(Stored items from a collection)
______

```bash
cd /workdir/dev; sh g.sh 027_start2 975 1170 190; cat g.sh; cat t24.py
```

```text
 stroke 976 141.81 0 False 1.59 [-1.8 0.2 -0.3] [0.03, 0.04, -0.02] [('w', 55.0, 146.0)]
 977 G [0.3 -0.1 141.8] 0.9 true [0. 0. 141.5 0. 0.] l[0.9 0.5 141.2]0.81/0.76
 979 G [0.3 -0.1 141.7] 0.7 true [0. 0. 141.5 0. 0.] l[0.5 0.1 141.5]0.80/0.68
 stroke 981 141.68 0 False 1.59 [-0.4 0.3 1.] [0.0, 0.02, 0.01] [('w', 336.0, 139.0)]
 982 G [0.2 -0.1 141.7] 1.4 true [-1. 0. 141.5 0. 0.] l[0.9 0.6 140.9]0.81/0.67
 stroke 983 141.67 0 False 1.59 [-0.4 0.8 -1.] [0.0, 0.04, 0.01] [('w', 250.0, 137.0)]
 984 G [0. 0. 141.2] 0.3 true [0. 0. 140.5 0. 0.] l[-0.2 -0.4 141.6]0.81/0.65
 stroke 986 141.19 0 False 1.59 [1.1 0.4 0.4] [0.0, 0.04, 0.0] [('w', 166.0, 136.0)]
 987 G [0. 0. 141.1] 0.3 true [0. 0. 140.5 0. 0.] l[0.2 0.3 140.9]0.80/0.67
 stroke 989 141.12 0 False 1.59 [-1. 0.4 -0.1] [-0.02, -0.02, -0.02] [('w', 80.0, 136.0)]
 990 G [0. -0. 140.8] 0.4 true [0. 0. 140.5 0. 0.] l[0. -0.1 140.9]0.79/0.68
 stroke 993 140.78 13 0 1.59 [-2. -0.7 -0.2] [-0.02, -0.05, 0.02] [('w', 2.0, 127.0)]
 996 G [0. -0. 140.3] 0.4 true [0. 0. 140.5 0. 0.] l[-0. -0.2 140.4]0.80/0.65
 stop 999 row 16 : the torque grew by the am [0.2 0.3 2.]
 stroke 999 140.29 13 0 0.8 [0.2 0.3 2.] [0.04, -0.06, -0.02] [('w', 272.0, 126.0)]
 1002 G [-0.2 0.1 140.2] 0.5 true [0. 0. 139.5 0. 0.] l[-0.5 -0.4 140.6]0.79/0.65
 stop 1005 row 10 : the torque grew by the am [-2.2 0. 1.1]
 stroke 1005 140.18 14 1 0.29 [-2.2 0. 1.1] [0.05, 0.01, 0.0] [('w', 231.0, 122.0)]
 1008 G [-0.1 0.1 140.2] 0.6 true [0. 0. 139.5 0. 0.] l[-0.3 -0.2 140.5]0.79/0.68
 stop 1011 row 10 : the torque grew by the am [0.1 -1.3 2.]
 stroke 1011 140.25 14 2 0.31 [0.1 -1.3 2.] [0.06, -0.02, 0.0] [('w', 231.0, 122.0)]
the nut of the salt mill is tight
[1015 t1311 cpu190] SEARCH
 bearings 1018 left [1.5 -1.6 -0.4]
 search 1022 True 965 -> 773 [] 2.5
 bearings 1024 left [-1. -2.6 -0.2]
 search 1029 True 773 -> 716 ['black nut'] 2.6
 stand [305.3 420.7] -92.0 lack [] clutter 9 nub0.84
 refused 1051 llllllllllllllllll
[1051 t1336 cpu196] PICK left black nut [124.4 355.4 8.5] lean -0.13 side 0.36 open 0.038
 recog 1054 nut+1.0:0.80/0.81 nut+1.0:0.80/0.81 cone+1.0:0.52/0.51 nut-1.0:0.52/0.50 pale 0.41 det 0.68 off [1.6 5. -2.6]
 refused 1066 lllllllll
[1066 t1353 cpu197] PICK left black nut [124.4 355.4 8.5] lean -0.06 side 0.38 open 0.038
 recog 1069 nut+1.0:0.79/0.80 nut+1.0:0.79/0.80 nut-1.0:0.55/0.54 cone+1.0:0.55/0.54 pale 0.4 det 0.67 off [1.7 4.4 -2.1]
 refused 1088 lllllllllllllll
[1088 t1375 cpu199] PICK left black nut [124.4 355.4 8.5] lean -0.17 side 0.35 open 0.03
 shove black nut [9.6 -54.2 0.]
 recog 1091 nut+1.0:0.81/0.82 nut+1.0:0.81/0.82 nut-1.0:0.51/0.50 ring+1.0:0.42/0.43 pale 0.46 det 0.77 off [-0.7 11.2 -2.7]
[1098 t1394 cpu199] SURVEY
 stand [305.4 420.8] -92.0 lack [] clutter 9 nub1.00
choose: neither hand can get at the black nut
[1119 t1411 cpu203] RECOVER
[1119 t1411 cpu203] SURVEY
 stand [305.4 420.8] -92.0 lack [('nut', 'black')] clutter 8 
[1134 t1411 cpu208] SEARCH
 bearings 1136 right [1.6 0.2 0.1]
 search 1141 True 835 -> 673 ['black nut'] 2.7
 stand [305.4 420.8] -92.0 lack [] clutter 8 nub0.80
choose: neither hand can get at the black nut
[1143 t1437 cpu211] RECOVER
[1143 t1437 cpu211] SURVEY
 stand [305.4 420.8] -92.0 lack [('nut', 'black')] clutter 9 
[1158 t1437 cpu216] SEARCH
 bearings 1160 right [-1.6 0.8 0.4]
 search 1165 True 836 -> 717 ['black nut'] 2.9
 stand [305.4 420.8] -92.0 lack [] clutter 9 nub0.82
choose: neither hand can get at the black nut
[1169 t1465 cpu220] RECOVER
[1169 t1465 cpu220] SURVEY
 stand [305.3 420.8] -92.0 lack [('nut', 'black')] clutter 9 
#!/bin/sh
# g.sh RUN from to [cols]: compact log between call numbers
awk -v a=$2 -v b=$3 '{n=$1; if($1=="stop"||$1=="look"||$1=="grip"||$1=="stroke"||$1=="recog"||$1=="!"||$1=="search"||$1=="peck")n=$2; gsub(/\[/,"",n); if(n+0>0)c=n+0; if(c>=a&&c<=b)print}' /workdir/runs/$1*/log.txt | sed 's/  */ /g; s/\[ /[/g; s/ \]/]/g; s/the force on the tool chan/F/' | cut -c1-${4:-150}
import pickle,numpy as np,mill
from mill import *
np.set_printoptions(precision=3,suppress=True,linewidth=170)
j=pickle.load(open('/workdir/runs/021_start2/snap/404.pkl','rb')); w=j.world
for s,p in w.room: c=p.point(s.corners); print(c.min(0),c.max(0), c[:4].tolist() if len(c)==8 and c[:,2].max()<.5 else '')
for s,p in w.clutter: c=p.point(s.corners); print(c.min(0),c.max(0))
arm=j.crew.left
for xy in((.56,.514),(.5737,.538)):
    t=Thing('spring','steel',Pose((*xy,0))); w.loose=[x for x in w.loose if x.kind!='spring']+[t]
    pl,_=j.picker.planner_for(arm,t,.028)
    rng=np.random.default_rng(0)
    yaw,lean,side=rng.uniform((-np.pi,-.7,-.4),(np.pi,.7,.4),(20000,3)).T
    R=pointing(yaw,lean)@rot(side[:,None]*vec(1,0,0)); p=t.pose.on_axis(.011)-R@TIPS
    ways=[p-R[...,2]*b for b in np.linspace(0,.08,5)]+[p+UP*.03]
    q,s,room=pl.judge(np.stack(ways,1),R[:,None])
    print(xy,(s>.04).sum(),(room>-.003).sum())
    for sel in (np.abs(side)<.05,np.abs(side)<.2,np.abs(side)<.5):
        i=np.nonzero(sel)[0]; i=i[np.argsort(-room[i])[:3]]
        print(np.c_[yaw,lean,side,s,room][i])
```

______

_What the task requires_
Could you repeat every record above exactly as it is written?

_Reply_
```bash
cd /workdir/dev; sh g.sh 027_start2 975 1170 190; cat g.sh; cat t24.py
```

```text
 stroke 976 141.81 0 False 1.59 [-1.8 0.2 -0.3] [0.03, 0.04, -0.02] [('w', 55.0, 146.0)]
 977 G [0.3 -0.1 141.8] 0.9 true [0. 0. 141.5 0. 0.] l[0.9 0.5 141.2]0.81/0.76
 979 G [0.3 -0.1 141.7] 0.7 true [0. 0. 141.5 0. 0.] l[0.5 0.1 141.5]0.80/0.68
 stroke 981 141.68 0 False 1.59 [-0.4 0.3 1.] [0.0, 0.02, 0.01] [('w', 336.0, 139.0)]
 982 G [0.2 -0.1 141.7] 1.4 true [-1. 0. 141.5 0. 0.] l[0.9 0.6 140.9]0.81/0.67
 stroke 983 141.67 0 False 1.59 [-0.4 0.8 -1.] [0.0, 0.04, 0.01] [('w', 250.0, 137.0)]
 984 G [0. 0. 141.2] 0.3 true [0. 0. 140.5 0. 0.] l[-0.2 -0.4 141.6]0.81/0.65
 stroke 986 141.19 0 False 1.59 [1.1 0.4 0.4] [0.0, 0.04, 0.0] [('w', 166.0, 136.0)]
 987 G [0. 0. 141.1] 0.3 true [0. 0. 140.5 0. 0.] l[0.2 0.3 140.9]0.80/0.67
 stroke 989 141.12 0 False 1.59 [-1. 0.4 -0.1] [-0.02, -0.02, -0.02] [('w', 80.0, 136.0)]
 990 G [0. -0. 140.8] 0.4 true [0. 0. 140.5 0. 0.] l[0. -0.1 140.9]0.79/0.68
 stroke 993 140.78 13 0 1.59 [-2. -0.7 -0.2] [-0.02, -0.05, 0.02] [('w', 2.0, 127.0)]
 996 G [0. -0. 140.3] 0.4 true [0. 0. 140.5 0. 0.] l[-0. -0.2 140.4]0.80/0.65
 stop 999 row 16 : the torque grew by the am [0.2 0.3 2.]
 stroke 999 140.29 13 0 0.8 [0.2 0.3 2.] [0.04, -0.06, -0.02] [('w', 272.0, 126.0)]
 1002 G [-0.2 0.1 140.2] 0.5 true [0. 0. 139.5 0. 0.] l[-0.5 -0.4 140.6]0.79/0.65
 stop 1005 row 10 : the torque grew by the am [-2.2 0. 1.1]
 stroke 1005 140.18 14 1 0.29 [-2.2 0. 1.1] [0.05, 0.01, 0.0] [('w', 231.0, 122.0)]
 1008 G [-0.1 0.1 140.2] 0.6 true [0. 0. 139.5 0. 0.] l[-0.3 -0.2 140.5]0.79/0.68
 stop 1011 row 10 : the torque grew by the am [0.1 -1.3 2.]
 stroke 1011 140.25 14 2 0.31 [0.1 -1.3 2.] [0.06, -0.02, 0.0] [('w', 231.0, 122.0)]
the nut of the salt mill is tight
[1015 t1311 cpu190] SEARCH
 bearings 1018 left [1.5 -1.6 -0.4]
 search 1022 True 965 -> 773 [] 2.5
 bearings 1024 left [-1. -2.6 -0.2]
 search 1029 True 773 -> 716 ['black nut'] 2.6
 stand [305.3 420.7] -92.0 lack [] clutter 9 nub0.84
 refused 1051 llllllllllllllllll
[1051 t1336 cpu196] PICK left black nut [124.4 355.4 8.5] lean -0.13 side 0.36 open 0.038
 recog 1054 nut+1.0:0.80/0.81 nut+1.0:0.80/0.81 cone+1.0:0.52/0.51 nut-1.0:0.52/0.50 pale 0.41 det 0.68 off [1.6 5. -2.6]
 refused 1066 lllllllll
[1066 t1353 cpu197] PICK left black nut [124.4 355.4 8.5] lean -0.06 side 0.38 open 0.038
 recog 1069 nut+1.0:0.79/0.80 nut+1.0:0.79/0.80 nut-1.0:0.55/0.54 cone+1.0:0.55/0.54 pale 0.4 det 0.67 off [1.7 4.4 -2.1]
 refused 1088 lllllllllllllll
[1088 t1375 cpu199] PICK left black nut [124.4 355.4 8.5] lean -0.17 side 0.35 open 0.03
 shove black nut [9.6 -54.2 0.]
 recog 1091 nut+1.0:0.81/0.82 nut+1.0:0.81/0.82 nut-1.0:0.51/0.50 ring+1.0:0.42/0.43 pale 0.46 det 0.77 off [-0.7 11.2 -2.7]
[1098 t1394 cpu199] SURVEY
 stand [305.4 420.8] -92.0 lack [] clutter 9 nub1.00
choose: neither hand can get at the black nut
[1119 t1411 cpu203] RECOVER
[1119 t1411 cpu203] SURVEY
 stand [305.4 420.8] -92.0 lack [('nut', 'black')] clutter 8 
[1134 t1411 cpu208] SEARCH
 bearings 1136 right [1.6 0.2 0.1]
 search 1141 True 835 -> 673 ['black nut'] 2.7
 stand [305.4 420.8] -92.0 lack [] clutter 8 nub0.80
choose: neither hand can get at the black nut
[1143 t1437 cpu211] RECOVER
[1143 t1437 cpu211] SURVEY
 stand [305.4 420.8] -92.0 lack [('nut', 'black')] clutter 9 
[1158 t1437 cpu216] SEARCH
 bearings 1160 right [-1.6 0.8 0.4]
 search 1165 True 836 -> 717 ['black nut'] 2.9
 stand [305.4 420.8] -92.0 lack [] clutter 9 nub0.82
choose: neither hand can get at the black nut
[1169 t1465 cpu220] RECOVER
[1169 t1465 cpu220] SURVEY
 stand [305.3 420.8] -92.0 lack [('nut', 'black')] clutter 9 
#!/bin/sh
# g.sh RUN from to [cols]: compact log between call numbers
awk -v a=$2 -v b=$3 '{n=$1; if($1=="stop"||$1=="look"||$1=="grip"||$1=="stroke"||$1=="recog"||$1=="!"||$1=="search"||$1=="peck")n=$2; gsub(/\[/,"",n); if(n+0>0)c=n+0; if(c>=a&&c<=b)print}' /workdir/runs/$1*/log.txt | sed 's/  */ /g; s/\[ /[/g; s/ \]/]/g; s/the force on the tool chan/F/' | cut -c1-${4:-150}
import pickle,numpy as np,mill
from mill import *
np.set_printoptions(precision=3,suppress=True,linewidth=170)
j=pickle.load(open('/workdir/runs/021_start2/snap/404.pkl','rb')); w=j.world
for s,p in w.room: c=p.point(s.corners); print(c.min(0),c.max(0), c[:4].tolist() if len(c)==8 and c[:,2].max()<.5 else '')
for s,p in w.clutter: c=p.point(s.corners); print(c.min(0),c.max(0))
arm=j.crew.left
for xy in((.56,.514),(.5737,.538)):
    t=Thing('spring','steel',Pose((*xy,0))); w.loose=[x for x in w.loose if x.kind!='spring']+[t]
    pl,_=j.picker.planner_for(arm,t,.028)
    rng=np.random.default_rng(0)
    yaw,lean,side=rng.uniform((-np.pi,-.7,-.4),(np.pi,.7,.4),(20000,3)).T
    R=pointing(yaw,lean)@rot(side[:,None]*vec(1,0,0)); p=t.pose.on_axis(.011)-R@TIPS
    ways=[p-R[...,2]*b for b in np.linspace(0,.08,5)]+[p+UP*.03]
    q,s,room=pl.judge(np.stack(ways,1),R[:,None])
    print(xy,(s>.04).sum(),(room>-.003).sum())
    for sel in (np.abs(side)<.05,np.abs(side)<.2,np.abs(side)<.5):
        i=np.nonzero(sel)[0]; i=i[np.argsort(-room[i])[:3]]
        print(np.c_[yaw,lean,side,s,room][i])
```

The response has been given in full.